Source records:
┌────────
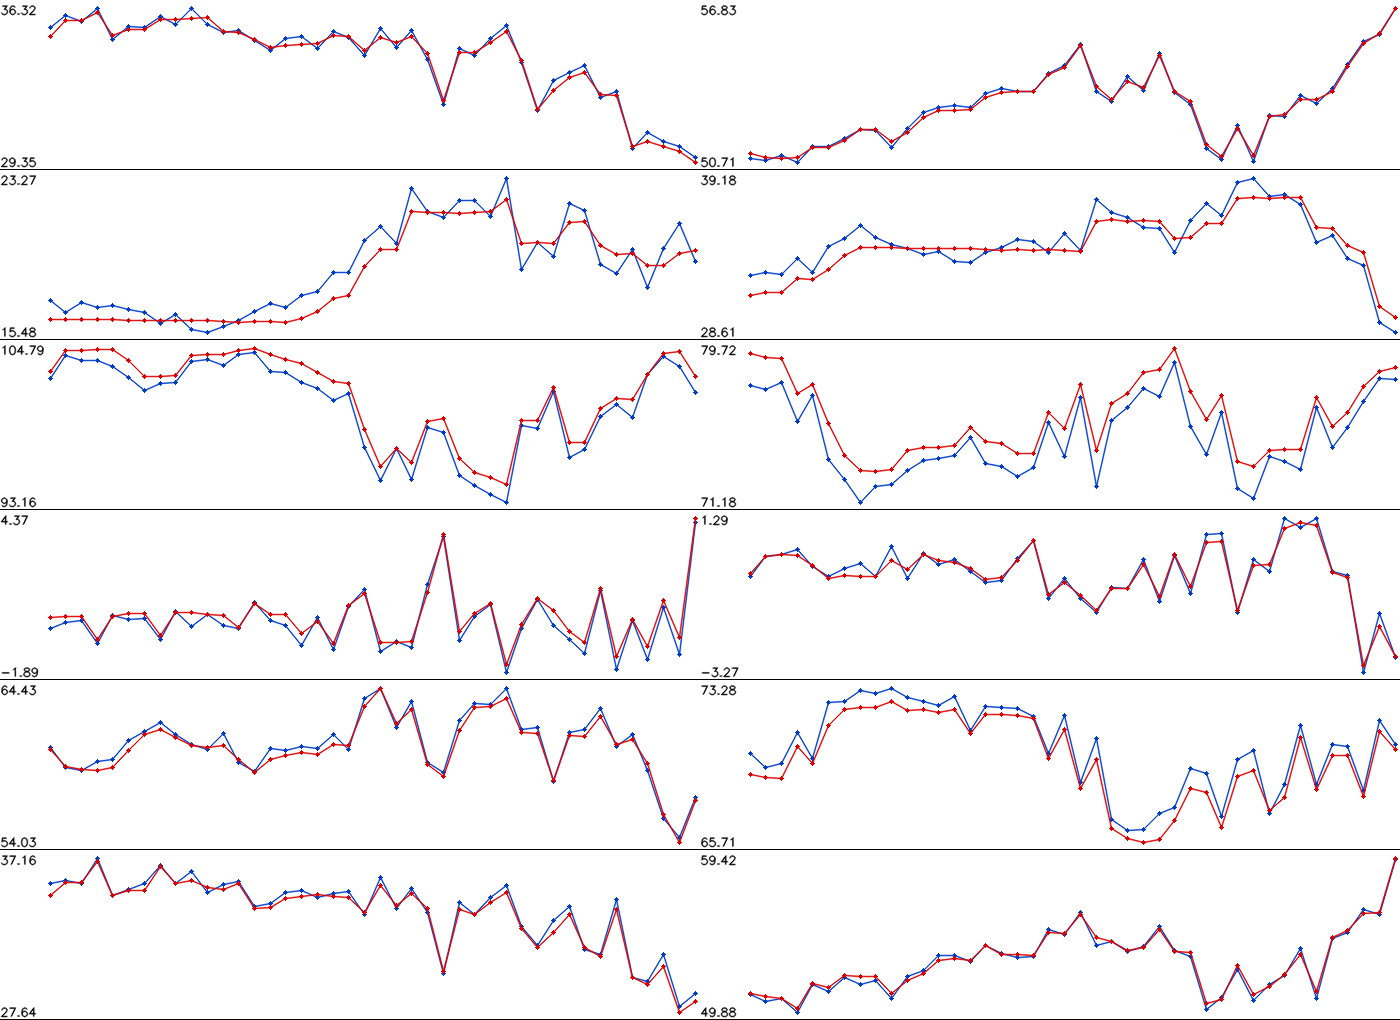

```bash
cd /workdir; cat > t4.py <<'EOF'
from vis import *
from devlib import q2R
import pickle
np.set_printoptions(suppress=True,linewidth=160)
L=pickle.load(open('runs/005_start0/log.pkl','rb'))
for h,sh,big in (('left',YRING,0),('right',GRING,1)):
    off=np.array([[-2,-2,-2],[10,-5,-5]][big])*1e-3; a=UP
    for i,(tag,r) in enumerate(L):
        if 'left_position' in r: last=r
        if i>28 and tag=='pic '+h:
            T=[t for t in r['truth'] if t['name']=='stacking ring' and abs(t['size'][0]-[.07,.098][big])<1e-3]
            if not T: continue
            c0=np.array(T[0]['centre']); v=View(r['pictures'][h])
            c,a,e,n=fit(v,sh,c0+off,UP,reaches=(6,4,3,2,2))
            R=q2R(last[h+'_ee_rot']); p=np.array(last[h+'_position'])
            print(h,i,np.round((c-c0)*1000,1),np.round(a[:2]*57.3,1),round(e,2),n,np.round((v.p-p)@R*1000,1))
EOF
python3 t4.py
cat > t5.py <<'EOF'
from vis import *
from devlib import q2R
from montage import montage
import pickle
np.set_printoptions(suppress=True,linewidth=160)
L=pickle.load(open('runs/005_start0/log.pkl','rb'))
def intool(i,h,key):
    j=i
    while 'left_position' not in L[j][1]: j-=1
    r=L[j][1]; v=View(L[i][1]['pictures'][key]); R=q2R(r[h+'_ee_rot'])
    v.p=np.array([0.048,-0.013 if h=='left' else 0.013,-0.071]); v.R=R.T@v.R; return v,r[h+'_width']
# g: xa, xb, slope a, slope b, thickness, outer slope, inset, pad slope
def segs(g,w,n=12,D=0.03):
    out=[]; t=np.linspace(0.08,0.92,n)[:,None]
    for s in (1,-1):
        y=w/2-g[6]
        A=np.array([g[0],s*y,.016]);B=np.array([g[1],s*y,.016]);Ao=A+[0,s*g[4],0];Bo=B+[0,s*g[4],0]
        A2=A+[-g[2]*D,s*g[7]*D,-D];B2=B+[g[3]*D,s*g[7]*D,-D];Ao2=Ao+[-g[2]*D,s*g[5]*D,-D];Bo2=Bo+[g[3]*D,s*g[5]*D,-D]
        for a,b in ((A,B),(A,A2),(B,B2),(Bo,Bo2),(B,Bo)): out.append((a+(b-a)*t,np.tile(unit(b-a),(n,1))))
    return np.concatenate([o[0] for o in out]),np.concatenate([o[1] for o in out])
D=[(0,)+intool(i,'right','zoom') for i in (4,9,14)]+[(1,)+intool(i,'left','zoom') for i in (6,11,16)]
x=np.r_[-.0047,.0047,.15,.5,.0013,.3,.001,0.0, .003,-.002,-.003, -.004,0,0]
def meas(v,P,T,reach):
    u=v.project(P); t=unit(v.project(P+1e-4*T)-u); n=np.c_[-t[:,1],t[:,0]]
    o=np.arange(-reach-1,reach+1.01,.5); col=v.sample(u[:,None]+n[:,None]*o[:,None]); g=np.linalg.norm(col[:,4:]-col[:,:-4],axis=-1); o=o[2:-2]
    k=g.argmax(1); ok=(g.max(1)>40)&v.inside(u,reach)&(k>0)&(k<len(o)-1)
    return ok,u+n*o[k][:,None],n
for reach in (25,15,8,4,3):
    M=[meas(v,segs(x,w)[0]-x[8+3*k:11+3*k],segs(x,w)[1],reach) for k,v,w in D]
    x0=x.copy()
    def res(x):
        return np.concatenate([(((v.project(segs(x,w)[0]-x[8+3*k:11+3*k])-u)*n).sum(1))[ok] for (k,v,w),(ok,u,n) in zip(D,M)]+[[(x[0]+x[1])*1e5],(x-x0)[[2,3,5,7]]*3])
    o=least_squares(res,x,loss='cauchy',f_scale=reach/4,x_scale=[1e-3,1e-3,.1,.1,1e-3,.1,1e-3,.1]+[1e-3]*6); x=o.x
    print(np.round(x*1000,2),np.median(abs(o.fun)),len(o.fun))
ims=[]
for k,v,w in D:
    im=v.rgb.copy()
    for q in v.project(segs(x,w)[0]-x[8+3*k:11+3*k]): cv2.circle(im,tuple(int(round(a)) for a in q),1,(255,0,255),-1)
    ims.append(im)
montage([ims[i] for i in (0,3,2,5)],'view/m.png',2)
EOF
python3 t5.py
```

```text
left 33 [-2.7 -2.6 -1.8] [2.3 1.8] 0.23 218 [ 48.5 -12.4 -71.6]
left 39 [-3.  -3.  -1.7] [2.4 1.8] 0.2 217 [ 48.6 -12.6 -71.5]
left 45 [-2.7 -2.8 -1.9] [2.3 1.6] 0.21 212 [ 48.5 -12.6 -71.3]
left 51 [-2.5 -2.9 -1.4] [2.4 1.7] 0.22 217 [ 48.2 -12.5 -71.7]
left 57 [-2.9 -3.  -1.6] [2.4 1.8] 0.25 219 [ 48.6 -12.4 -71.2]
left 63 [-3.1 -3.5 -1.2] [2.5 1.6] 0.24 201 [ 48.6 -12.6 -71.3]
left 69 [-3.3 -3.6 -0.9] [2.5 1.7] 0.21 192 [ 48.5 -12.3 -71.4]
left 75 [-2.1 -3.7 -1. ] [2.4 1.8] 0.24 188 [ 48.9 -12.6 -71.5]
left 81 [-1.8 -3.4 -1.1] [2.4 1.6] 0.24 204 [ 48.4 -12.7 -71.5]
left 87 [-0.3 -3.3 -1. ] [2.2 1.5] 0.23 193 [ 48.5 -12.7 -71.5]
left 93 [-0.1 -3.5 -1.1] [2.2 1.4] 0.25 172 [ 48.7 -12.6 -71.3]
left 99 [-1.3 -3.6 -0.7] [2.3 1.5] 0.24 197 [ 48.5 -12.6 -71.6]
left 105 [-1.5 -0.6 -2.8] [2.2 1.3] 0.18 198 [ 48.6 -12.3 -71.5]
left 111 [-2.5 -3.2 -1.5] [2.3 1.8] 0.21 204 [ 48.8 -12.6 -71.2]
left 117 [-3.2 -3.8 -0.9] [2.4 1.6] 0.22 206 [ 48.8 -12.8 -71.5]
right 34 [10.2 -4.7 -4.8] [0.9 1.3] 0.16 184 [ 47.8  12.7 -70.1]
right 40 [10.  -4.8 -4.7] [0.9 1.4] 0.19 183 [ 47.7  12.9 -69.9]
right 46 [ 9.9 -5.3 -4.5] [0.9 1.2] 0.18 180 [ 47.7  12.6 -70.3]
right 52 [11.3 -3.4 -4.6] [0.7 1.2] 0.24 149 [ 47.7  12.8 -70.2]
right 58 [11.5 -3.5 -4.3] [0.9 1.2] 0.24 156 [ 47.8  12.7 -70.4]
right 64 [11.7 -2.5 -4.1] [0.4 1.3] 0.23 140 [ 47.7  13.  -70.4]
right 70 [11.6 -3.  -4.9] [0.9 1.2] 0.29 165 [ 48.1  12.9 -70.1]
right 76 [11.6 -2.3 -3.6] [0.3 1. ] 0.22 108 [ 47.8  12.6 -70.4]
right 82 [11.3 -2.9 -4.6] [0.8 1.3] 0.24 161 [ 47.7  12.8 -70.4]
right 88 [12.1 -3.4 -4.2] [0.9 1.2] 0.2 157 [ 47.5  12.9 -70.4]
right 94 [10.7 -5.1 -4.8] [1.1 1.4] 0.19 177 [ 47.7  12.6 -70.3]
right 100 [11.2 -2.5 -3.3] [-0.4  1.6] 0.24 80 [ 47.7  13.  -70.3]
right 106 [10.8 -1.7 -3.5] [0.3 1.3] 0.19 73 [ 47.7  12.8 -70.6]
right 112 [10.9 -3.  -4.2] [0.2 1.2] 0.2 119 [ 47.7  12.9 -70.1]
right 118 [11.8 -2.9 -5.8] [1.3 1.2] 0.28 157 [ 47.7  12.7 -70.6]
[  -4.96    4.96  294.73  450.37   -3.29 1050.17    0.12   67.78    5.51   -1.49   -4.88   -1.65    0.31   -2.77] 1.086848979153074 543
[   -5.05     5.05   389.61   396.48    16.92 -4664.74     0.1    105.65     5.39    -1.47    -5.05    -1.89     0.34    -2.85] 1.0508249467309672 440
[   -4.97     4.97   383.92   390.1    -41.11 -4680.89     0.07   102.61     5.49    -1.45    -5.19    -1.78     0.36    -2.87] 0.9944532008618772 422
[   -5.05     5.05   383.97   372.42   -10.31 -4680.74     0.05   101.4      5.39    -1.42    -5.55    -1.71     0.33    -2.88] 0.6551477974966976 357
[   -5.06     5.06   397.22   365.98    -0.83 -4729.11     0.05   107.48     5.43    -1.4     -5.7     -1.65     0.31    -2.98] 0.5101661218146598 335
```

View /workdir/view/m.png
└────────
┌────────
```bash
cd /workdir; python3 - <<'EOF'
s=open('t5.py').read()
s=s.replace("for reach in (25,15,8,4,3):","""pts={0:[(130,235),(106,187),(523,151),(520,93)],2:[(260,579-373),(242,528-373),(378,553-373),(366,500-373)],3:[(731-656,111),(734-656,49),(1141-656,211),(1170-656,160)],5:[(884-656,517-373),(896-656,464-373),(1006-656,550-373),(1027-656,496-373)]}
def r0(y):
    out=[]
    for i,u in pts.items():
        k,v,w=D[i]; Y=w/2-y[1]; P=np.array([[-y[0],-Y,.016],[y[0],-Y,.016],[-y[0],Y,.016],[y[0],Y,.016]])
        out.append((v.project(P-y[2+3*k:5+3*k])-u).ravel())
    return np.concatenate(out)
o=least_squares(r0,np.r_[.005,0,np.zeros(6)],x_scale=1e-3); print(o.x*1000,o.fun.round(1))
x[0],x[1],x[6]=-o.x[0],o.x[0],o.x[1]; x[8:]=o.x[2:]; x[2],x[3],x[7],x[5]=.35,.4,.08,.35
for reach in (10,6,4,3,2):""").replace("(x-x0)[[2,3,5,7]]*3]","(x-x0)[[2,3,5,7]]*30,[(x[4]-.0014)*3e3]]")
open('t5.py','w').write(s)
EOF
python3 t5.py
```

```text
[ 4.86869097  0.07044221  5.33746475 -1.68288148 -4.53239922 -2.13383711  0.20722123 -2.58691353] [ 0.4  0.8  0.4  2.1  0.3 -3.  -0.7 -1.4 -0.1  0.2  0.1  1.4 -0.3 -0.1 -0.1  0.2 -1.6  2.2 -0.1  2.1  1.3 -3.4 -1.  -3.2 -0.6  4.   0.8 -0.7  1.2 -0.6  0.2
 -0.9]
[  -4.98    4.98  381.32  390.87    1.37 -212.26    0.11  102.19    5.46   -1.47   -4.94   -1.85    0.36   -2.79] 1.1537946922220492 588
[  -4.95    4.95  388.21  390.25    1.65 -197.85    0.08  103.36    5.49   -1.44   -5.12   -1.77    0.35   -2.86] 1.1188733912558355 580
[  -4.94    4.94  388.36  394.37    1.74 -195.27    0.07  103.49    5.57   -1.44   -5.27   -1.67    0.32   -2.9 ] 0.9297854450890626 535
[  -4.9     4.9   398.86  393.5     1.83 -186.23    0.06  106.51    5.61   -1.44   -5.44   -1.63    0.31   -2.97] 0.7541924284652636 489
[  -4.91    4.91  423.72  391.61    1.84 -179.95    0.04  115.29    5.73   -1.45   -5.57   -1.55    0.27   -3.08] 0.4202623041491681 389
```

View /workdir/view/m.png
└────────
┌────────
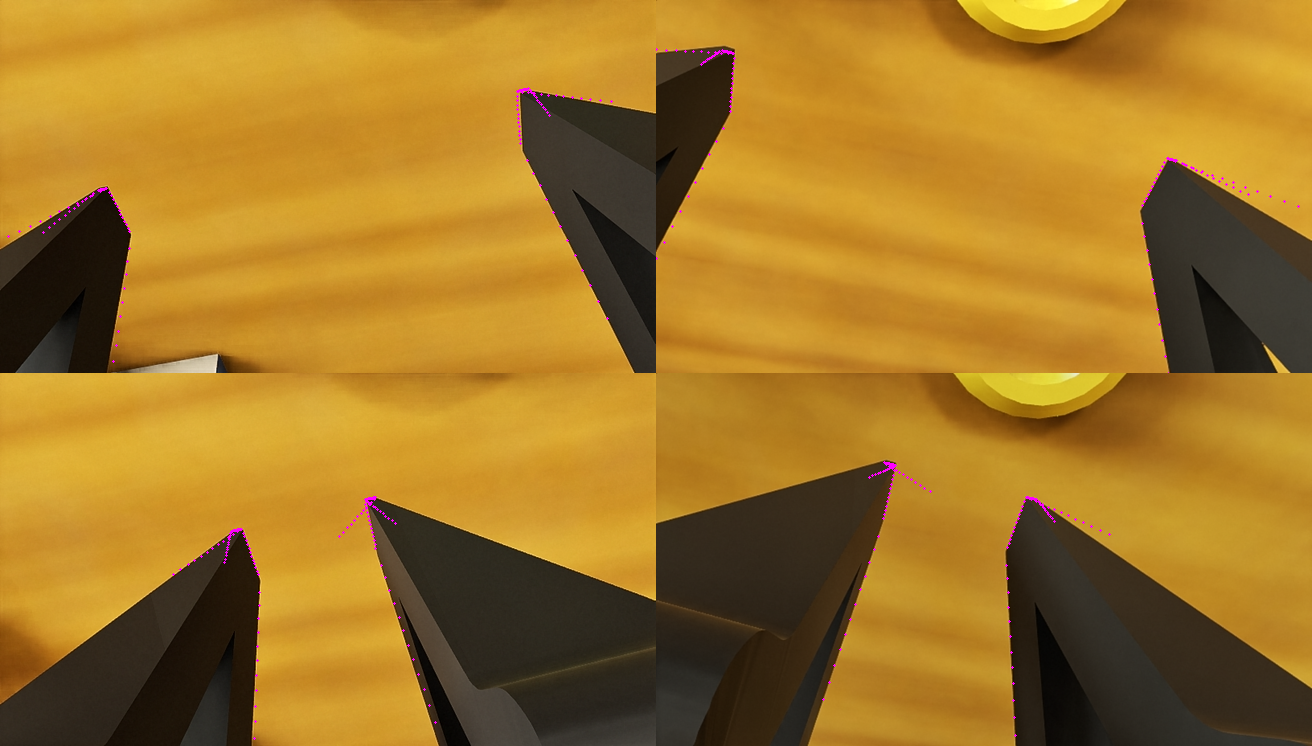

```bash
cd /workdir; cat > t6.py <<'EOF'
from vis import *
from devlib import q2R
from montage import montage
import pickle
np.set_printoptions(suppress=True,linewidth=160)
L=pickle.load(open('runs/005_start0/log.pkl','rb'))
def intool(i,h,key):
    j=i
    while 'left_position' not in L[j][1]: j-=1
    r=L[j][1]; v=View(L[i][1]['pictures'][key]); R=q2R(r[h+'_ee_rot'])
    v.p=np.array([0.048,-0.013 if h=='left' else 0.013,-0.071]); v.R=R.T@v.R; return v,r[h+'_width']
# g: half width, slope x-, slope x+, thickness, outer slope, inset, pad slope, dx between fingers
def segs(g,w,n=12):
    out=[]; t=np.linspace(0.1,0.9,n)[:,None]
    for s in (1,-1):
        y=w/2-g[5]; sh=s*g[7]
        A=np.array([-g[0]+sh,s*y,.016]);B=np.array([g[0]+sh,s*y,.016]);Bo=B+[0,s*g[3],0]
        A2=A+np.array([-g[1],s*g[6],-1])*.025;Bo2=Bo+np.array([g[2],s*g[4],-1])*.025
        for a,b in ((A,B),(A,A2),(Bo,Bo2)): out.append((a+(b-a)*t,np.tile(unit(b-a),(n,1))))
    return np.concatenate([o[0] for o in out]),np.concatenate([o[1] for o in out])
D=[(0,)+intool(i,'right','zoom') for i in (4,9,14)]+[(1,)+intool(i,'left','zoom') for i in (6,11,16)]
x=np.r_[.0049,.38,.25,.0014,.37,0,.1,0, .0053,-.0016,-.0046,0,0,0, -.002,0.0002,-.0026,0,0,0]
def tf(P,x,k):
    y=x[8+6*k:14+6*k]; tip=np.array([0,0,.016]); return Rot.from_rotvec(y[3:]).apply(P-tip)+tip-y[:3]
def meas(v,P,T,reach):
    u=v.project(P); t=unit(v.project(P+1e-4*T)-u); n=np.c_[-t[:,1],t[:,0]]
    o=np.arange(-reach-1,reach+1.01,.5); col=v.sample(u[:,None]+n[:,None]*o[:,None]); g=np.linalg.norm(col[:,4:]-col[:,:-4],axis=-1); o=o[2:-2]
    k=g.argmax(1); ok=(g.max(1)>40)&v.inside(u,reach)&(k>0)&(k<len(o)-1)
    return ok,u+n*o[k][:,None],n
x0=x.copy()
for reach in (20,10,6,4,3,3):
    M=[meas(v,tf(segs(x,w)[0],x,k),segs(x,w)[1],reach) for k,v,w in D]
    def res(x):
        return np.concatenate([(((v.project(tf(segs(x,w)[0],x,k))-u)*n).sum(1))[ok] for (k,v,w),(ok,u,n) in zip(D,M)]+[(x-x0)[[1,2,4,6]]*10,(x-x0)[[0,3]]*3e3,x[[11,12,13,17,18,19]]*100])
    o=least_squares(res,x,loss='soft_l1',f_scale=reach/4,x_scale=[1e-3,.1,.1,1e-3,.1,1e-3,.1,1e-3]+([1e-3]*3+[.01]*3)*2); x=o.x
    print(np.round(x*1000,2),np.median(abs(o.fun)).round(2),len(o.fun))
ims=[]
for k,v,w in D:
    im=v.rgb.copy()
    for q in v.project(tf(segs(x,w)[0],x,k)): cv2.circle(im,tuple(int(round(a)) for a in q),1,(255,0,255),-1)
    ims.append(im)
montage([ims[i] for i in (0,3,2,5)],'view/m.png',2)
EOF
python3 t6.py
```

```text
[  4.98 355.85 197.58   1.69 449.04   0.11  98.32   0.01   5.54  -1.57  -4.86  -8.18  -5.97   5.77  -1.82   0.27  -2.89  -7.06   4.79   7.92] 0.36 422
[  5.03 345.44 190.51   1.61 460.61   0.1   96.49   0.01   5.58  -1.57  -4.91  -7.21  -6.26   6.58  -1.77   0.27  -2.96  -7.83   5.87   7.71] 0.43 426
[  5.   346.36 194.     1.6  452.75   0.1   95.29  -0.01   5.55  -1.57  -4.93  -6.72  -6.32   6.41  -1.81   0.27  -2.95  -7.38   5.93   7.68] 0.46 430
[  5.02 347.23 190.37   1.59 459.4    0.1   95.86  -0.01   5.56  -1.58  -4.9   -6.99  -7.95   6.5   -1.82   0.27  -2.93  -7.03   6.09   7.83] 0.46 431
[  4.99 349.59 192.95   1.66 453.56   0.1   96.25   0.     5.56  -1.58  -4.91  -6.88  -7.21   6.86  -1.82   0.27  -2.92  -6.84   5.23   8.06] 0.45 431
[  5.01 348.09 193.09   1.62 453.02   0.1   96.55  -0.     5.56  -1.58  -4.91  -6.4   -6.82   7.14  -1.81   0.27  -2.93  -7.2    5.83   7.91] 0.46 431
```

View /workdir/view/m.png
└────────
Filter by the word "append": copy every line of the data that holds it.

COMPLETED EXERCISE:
        for a,b in ((A,B),(A,A2),(B,B2),(Bo,Bo2),(B,Bo)): out.append((a+(b-a)*t,np.tile(unit(b-a),(n,1))))
    ims.append(im)
        out.append((v.project(P-y[2+3*k:5+3*k])-u).ravel())
        for a,b in ((A,B),(A,A2),(Bo,Bo2)): out.append((a+(b-a)*t,np.tile(unit(b-a),(n,1))))
    ims.append(im)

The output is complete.